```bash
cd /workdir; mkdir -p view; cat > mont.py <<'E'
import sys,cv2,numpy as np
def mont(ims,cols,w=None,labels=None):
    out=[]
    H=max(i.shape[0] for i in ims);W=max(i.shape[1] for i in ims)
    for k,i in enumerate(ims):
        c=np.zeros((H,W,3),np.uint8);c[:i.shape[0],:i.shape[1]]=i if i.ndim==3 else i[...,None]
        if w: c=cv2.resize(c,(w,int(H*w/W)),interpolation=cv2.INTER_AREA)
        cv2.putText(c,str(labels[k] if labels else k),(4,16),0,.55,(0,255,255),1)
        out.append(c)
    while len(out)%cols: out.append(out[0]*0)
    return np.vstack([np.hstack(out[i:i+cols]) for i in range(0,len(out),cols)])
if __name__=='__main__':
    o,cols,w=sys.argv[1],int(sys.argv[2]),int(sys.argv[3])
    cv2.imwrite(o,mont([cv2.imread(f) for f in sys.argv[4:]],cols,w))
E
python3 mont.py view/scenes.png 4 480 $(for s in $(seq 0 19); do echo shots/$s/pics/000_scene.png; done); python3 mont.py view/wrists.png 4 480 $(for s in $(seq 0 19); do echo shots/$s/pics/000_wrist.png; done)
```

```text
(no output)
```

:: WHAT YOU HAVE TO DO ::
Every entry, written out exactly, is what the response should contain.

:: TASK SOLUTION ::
```bash
cd /workdir; mkdir -p view; cat > mont.py <<'E'
import sys,cv2,numpy as np
def mont(ims,cols,w=None,labels=None):
    out=[]
    H=max(i.shape[0] for i in ims);W=max(i.shape[1] for i in ims)
    for k,i in enumerate(ims):
        c=np.zeros((H,W,3),np.uint8);c[:i.shape[0],:i.shape[1]]=i if i.ndim==3 else i[...,None]
        if w: c=cv2.resize(c,(w,int(H*w/W)),interpolation=cv2.INTER_AREA)
        cv2.putText(c,str(labels[k] if labels else k),(4,16),0,.55,(0,255,255),1)
        out.append(c)
    while len(out)%cols: out.append(out[0]*0)
    return np.vstack([np.hstack(out[i:i+cols]) for i in range(0,len(out),cols)])
if __name__=='__main__':
    o,cols,w=sys.argv[1],int(sys.argv[2]),int(sys.argv[3])
    cv2.imwrite(o,mont([cv2.imread(f) for f in sys.argv[4:]],cols,w))
E
python3 mont.py view/scenes.png 4 480 $(for s in $(seq 0 19); do echo shots/$s/pics/000_scene.png; done); python3 mont.py view/wrists.png 4 480 $(for s in $(seq 0 19); do echo shots/$s/pics/000_wrist.png; done)
```

```text
(no output)
```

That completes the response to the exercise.